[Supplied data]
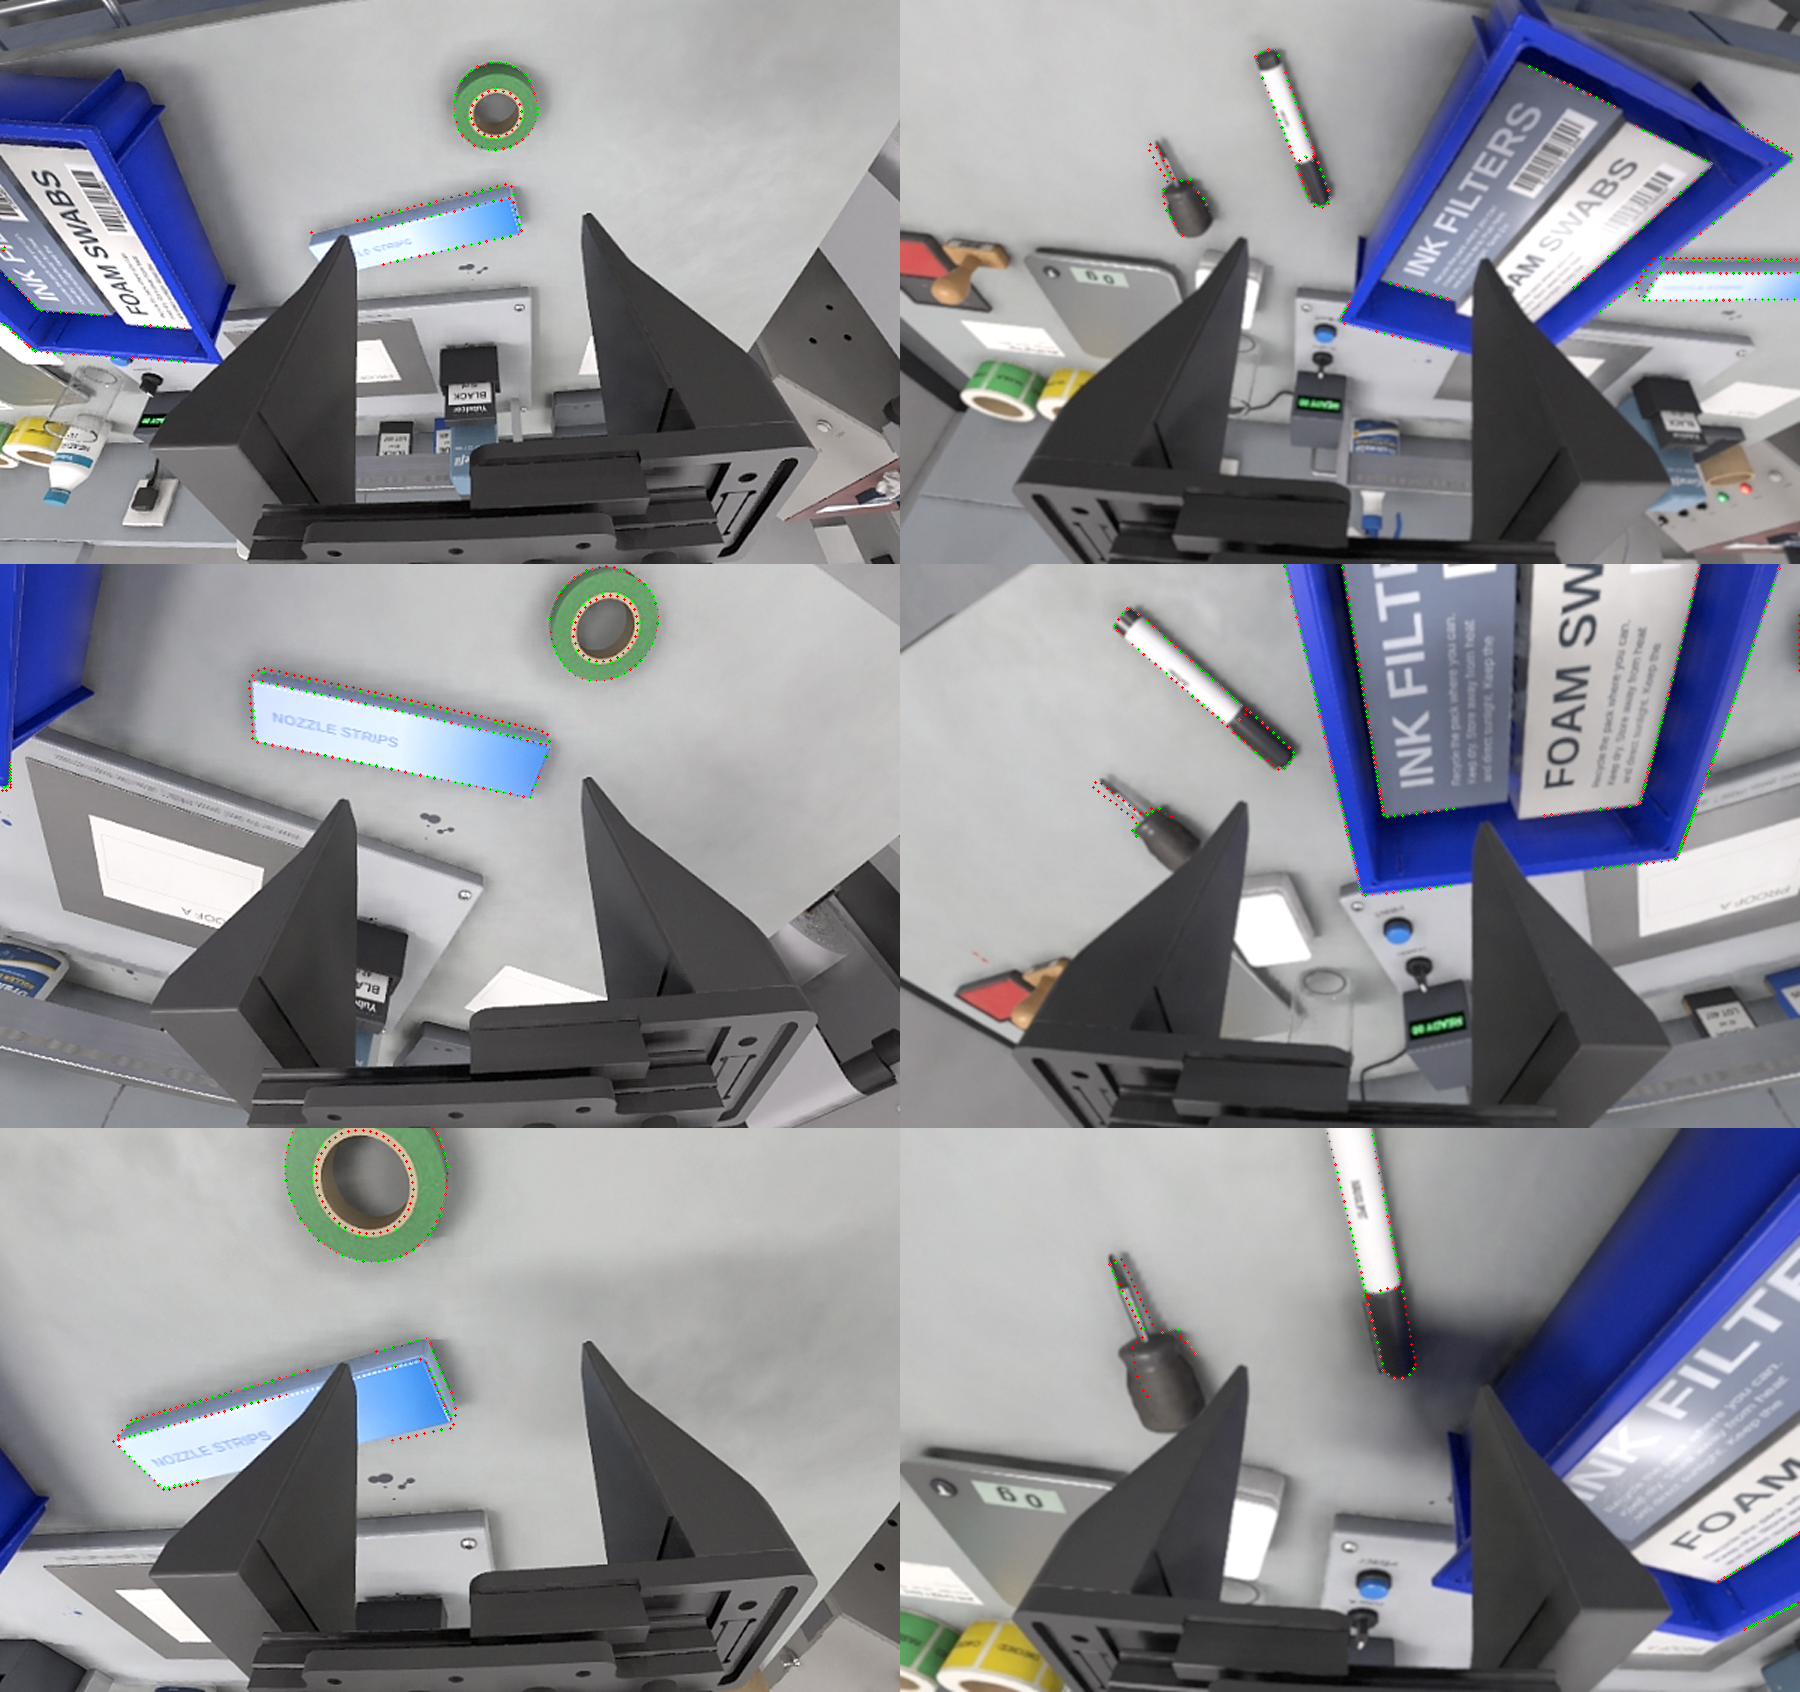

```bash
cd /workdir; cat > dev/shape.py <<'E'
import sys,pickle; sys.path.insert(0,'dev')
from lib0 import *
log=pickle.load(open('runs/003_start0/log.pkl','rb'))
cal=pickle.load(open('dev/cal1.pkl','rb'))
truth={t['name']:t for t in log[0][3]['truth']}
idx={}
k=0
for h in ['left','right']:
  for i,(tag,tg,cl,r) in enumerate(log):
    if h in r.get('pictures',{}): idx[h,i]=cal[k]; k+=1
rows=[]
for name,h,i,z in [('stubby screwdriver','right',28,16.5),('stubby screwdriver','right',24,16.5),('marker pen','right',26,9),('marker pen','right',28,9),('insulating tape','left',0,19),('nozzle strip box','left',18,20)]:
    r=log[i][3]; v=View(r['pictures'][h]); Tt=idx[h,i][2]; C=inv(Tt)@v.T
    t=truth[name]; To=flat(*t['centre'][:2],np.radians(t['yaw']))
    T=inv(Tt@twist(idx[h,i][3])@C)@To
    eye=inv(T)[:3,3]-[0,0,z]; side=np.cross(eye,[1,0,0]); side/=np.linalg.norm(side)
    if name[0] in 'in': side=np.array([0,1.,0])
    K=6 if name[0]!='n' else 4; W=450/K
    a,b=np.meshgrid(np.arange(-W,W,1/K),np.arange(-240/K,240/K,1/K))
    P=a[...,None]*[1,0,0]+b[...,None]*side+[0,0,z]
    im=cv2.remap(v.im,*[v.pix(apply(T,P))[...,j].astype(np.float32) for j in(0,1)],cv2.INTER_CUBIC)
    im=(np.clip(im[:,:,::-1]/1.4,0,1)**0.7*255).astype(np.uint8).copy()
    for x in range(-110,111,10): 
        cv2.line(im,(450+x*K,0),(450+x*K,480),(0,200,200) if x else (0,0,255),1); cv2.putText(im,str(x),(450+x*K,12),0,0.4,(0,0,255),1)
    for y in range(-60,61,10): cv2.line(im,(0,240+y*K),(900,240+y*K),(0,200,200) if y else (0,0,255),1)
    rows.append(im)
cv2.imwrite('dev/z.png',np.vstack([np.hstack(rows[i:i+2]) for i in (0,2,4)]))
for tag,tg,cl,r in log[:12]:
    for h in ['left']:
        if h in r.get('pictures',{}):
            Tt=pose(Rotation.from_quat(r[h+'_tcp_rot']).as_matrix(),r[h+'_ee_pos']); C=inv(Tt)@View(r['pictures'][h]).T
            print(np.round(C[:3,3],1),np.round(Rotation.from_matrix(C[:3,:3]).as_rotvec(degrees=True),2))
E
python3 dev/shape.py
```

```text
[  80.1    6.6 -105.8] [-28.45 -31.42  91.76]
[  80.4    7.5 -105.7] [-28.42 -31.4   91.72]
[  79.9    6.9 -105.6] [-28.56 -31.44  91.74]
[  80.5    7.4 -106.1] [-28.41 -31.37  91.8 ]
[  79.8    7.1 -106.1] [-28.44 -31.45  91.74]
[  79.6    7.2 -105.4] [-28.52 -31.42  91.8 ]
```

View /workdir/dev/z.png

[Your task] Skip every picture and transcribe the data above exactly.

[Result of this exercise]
```bash
cd /workdir; cat > dev/shape.py <<'E'
import sys,pickle; sys.path.insert(0,'dev')
from lib0 import *
log=pickle.load(open('runs/003_start0/log.pkl','rb'))
cal=pickle.load(open('dev/cal1.pkl','rb'))
truth={t['name']:t for t in log[0][3]['truth']}
idx={}
k=0
for h in ['left','right']:
  for i,(tag,tg,cl,r) in enumerate(log):
    if h in r.get('pictures',{}): idx[h,i]=cal[k]; k+=1
rows=[]
for name,h,i,z in [('stubby screwdriver','right',28,16.5),('stubby screwdriver','right',24,16.5),('marker pen','right',26,9),('marker pen','right',28,9),('insulating tape','left',0,19),('nozzle strip box','left',18,20)]:
    r=log[i][3]; v=View(r['pictures'][h]); Tt=idx[h,i][2]; C=inv(Tt)@v.T
    t=truth[name]; To=flat(*t['centre'][:2],np.radians(t['yaw']))
    T=inv(Tt@twist(idx[h,i][3])@C)@To
    eye=inv(T)[:3,3]-[0,0,z]; side=np.cross(eye,[1,0,0]); side/=np.linalg.norm(side)
    if name[0] in 'in': side=np.array([0,1.,0])
    K=6 if name[0]!='n' else 4; W=450/K
    a,b=np.meshgrid(np.arange(-W,W,1/K),np.arange(-240/K,240/K,1/K))
    P=a[...,None]*[1,0,0]+b[...,None]*side+[0,0,z]
    im=cv2.remap(v.im,*[v.pix(apply(T,P))[...,j].astype(np.float32) for j in(0,1)],cv2.INTER_CUBIC)
    im=(np.clip(im[:,:,::-1]/1.4,0,1)**0.7*255).astype(np.uint8).copy()
    for x in range(-110,111,10): 
        cv2.line(im,(450+x*K,0),(450+x*K,480),(0,200,200) if x else (0,0,255),1); cv2.putText(im,str(x),(450+x*K,12),0,0.4,(0,0,255),1)
    for y in range(-60,61,10): cv2.line(im,(0,240+y*K),(900,240+y*K),(0,200,200) if y else (0,0,255),1)
    rows.append(im)
cv2.imwrite('dev/z.png',np.vstack([np.hstack(rows[i:i+2]) for i in (0,2,4)]))
for tag,tg,cl,r in log[:12]:
    for h in ['left']:
        if h in r.get('pictures',{}):
            Tt=pose(Rotation.from_quat(r[h+'_tcp_rot']).as_matrix(),r[h+'_ee_pos']); C=inv(Tt)@View(r['pictures'][h]).T
            print(np.round(C[:3,3],1),np.round(Rotation.from_matrix(C[:3,:3]).as_rotvec(degrees=True),2))
E
python3 dev/shape.py
```

```text
[  80.1    6.6 -105.8] [-28.45 -31.42  91.76]
[  80.4    7.5 -105.7] [-28.42 -31.4   91.72]
[  79.9    6.9 -105.6] [-28.56 -31.44  91.74]
[  80.5    7.4 -106.1] [-28.41 -31.37  91.8 ]
[  79.8    7.1 -106.1] [-28.44 -31.45  91.74]
[  79.6    7.2 -105.4] [-28.52 -31.42  91.8 ]
```

View /workdir/dev/z.png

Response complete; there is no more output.